MMSC: Jason Dufner becomes dominant, and bad news for Anthony Kim
Our Monday Morning Swing Coach focuses on Jason Dufner's second win in three starts and tough news for Anthony Kim.
|Jason Dufner won his second PGA Tour event in three starts on Sunday. (Getty Images)|
Golf is probably the hardest sport in the world to play, and play well, so it makes total sense that everyone is a critic, and that's what we're going to do here at Monday Morning Swing Coach. Cover just the PGA Tour? Nope. We're going to try to expand this Monday feature to anything and everything that happened the past weekend.
It's fun to actually watch the process of a guy that starts to understand how to win. It took David Duval a long time. Rickie Fowler was questioned if he'd ever win a PGA Tour event before his breakthrough at the Wells Fargo. And then there was the quiet Jason Dufner.
A season ago, Dufner was the heavy-lipped quiet guy that came out of the pack at the PGA Championship on fire, and had both hands wrapped around the Wanamaker Trophy before he decided to put them around his neck instead, drown one of his Titleists at the Atlanta Athletic Club and give the tournament to Keegan Bradley.
Dufner was steady for most of that week, but when the nerves entered his arms, feet and brain, you could see the confidence slip from his face. The one thing Dufner had was a great golf swing and an even better stroke of the ball on the greens. He wasn't going to be some guy you'd never hear of again.
And then 2012 happened. After missing the cut at the Sony Open, Dufner had a nice T-12 finish at the Humana and followed it up with a T-8 at the Waste Management, a tournament he lost in a playoff against Mark Wilson the year before. Early in the season, it appeared even if Dufner was never going to win, he was surely going to rake up a ton of cash with these solid finishes.
His year flatlined out after Phoenix, but he got his game back at the Transitions, finishing T-10 there and T-15 at the Arnold Palmer.
Then came the Zurich. A win there simply felt like a long time coming to everyone involved. Dufner is the type of journeyman PGA Tour guy that seems to becoming extinct. He isn't extremely flashy. He isn't going to be on the cover of a golf video game, or out pushing 5 Hour Energy with Jim Furyk. Dufner is simply the golfer that can get his ball around, especially when the conditions get nasty, and seems to enjoy a tough test of golf.
His birdie putt on the final hole at the Byron Nelson to win showed a lot of growing up in just three weeks. Win once, and you now feel like a true PGA Tour player. Win consecutive times in a season and you've become one of the elite.
Dufner's win places him in company with only Hunter Mahan as multiple PGA Tour winners in 2012. The guy's is on a great run. Don't expect things to stop now.
Tough news for Anthony Kim
You never like to see a guy fall from grace as hard as Anthony Kim has, but there is always a little hope that the guy gets back. That apparently won't be happening anytime soon, as Kim announced on Monday that he will be out 4-5 months with tendinitis in his left forearm that's been around since he hit a rock at the Valero Texas Open a month ago.

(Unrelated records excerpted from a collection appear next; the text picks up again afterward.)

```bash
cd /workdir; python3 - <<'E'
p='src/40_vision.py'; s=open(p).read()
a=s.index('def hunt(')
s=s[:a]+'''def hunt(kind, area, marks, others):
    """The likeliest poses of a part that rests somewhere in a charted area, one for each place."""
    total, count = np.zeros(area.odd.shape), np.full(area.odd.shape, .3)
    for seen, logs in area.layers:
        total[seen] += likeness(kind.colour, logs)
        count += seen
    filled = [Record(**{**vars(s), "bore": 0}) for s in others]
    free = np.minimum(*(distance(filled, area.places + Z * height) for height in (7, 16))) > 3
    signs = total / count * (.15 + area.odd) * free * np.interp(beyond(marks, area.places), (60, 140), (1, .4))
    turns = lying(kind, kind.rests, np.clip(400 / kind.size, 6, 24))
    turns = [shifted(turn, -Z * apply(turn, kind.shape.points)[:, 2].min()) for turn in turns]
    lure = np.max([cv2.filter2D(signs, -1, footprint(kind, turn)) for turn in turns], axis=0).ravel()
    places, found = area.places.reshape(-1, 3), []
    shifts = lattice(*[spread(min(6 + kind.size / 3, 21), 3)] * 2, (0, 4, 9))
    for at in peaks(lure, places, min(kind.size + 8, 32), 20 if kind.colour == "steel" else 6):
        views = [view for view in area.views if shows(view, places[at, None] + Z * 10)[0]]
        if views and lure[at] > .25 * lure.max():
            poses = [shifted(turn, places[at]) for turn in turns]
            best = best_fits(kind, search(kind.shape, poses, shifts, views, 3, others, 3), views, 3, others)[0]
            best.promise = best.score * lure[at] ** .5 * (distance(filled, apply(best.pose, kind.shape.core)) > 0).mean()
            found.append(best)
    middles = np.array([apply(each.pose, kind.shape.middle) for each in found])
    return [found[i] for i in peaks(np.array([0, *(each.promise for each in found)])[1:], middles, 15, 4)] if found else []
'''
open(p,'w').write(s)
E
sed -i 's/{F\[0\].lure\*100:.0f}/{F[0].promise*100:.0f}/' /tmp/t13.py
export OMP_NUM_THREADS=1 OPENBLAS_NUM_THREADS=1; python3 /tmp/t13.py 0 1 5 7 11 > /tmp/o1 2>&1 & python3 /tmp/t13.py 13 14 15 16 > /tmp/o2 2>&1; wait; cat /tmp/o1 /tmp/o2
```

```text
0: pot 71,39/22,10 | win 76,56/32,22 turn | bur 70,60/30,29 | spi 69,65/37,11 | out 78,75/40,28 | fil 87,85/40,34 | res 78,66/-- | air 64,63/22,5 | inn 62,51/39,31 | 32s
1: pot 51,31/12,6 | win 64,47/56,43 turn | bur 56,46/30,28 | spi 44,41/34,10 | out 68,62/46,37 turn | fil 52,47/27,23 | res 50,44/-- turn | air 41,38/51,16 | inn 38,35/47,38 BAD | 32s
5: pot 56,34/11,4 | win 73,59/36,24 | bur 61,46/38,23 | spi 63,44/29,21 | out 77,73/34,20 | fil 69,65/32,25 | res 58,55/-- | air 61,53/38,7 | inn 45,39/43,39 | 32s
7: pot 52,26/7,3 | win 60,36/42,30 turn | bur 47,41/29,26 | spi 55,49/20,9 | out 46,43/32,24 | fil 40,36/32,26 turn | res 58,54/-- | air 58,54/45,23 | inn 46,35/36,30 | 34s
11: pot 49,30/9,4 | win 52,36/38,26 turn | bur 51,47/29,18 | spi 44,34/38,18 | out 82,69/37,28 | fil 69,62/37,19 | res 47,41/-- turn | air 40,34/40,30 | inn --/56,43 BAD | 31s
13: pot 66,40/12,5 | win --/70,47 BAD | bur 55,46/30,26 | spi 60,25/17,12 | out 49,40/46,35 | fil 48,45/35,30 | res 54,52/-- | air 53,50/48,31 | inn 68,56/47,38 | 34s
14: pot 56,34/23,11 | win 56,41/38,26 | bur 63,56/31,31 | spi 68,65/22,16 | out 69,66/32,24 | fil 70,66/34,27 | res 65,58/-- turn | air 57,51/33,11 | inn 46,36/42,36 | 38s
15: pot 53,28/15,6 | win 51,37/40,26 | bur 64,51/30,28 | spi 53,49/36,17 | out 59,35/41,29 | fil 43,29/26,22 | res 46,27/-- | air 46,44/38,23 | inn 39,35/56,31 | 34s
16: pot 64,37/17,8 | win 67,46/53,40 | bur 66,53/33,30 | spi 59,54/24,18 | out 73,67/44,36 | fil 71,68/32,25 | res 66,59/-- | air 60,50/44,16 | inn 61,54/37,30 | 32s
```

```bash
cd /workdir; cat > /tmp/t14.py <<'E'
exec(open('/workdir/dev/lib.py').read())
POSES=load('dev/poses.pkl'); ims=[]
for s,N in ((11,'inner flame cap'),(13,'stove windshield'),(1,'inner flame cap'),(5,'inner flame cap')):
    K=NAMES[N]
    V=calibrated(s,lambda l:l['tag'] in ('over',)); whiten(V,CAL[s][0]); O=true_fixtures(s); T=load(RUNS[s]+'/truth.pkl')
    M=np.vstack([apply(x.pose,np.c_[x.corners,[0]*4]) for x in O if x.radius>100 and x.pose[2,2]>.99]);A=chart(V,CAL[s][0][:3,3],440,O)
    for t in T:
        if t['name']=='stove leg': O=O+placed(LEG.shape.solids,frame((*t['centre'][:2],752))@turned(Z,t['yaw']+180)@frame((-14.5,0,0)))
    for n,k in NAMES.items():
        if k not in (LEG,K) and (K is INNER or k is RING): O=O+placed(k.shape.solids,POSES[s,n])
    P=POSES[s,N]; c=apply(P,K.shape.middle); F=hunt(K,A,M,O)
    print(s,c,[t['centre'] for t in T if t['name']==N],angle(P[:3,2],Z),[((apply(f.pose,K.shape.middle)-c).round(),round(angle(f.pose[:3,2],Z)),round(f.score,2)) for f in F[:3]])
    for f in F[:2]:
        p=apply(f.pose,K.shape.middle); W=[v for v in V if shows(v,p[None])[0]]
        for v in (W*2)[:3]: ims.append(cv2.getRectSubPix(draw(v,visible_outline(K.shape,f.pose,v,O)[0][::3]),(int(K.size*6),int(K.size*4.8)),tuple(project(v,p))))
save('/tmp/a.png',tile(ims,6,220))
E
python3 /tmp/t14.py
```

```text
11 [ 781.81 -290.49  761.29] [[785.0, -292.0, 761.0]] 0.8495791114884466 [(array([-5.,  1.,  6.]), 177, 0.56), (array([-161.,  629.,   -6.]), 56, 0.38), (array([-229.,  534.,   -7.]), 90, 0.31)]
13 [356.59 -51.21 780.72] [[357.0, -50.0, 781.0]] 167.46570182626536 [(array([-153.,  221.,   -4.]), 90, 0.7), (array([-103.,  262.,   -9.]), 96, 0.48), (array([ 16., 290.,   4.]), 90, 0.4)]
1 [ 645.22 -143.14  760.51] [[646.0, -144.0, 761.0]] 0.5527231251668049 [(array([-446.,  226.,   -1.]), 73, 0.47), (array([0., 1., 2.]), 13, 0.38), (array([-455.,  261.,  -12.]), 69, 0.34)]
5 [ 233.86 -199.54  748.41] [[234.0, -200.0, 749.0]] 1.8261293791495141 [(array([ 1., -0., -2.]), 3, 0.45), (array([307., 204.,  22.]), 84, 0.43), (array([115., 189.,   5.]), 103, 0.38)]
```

Kim has had some personal issues, and people sometimes think the guy didn't take the game as serious as he should have, but I think it's worth remembering some of his greatest feats as a golfer.
The first came in 2008, when Kim was an important component in that Ryder Cup victory for the Americans. The youngster was fired up, got other teammates fired up, and did it in a competitive, non-obnoxious way. He was fun to watch on that team, and showed real passion that you never really saw from the guy outside of that team event.
The other time came at the 2009 Masters, when he set a record at Augusta National by making 11 birdies in one round. He always has had that ability to go low, and that was definitely the pinnacle of his birdie-making experiences.
Hopefully Kim will be back soon, but tough news for a youngster that had some serious promise at one point in his career.